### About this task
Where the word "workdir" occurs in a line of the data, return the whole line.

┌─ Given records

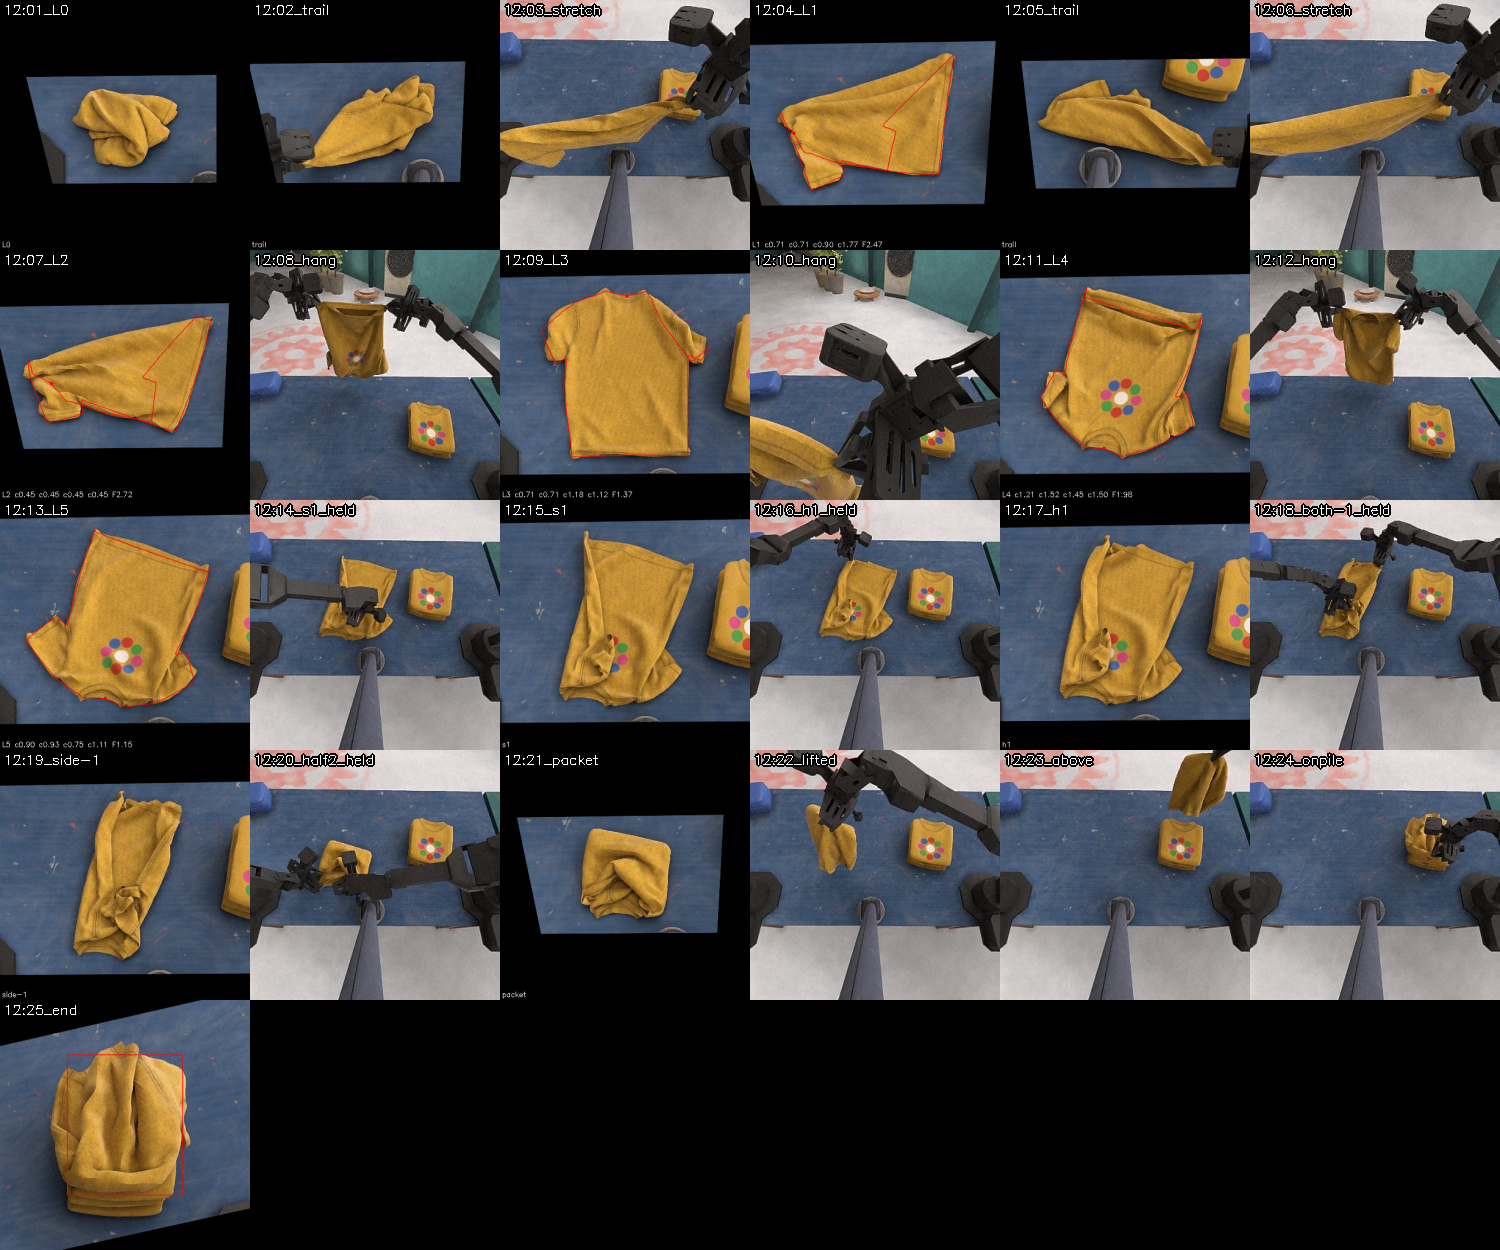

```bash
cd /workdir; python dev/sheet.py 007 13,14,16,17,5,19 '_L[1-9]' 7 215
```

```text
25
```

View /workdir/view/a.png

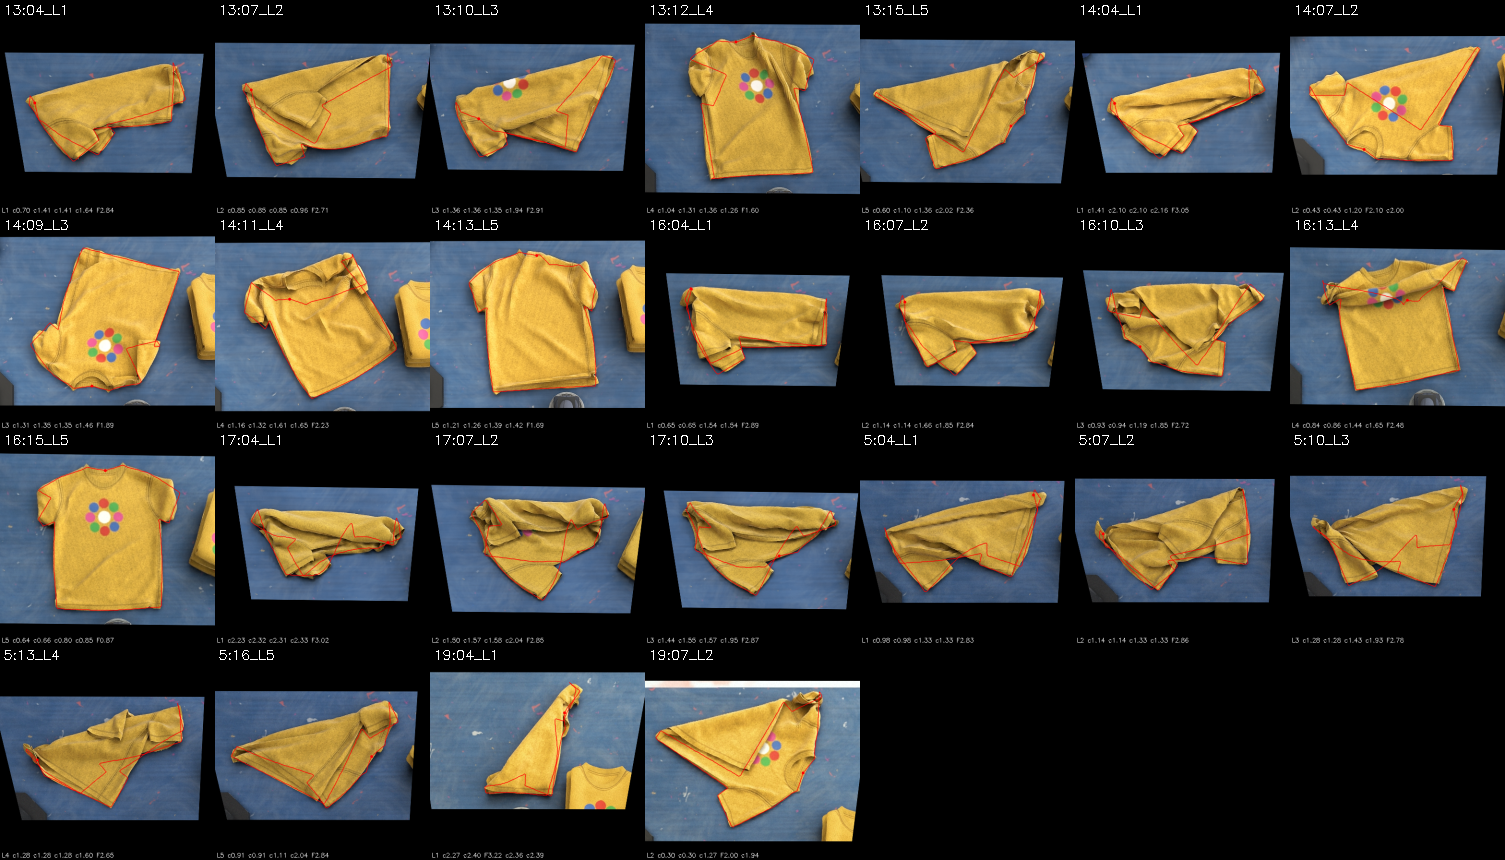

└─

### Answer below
cd /workdir; python dev/sheet.py 007 13,14,16,17,5,19 '_L[1-9]' 7 215
View /workdir/view/a.png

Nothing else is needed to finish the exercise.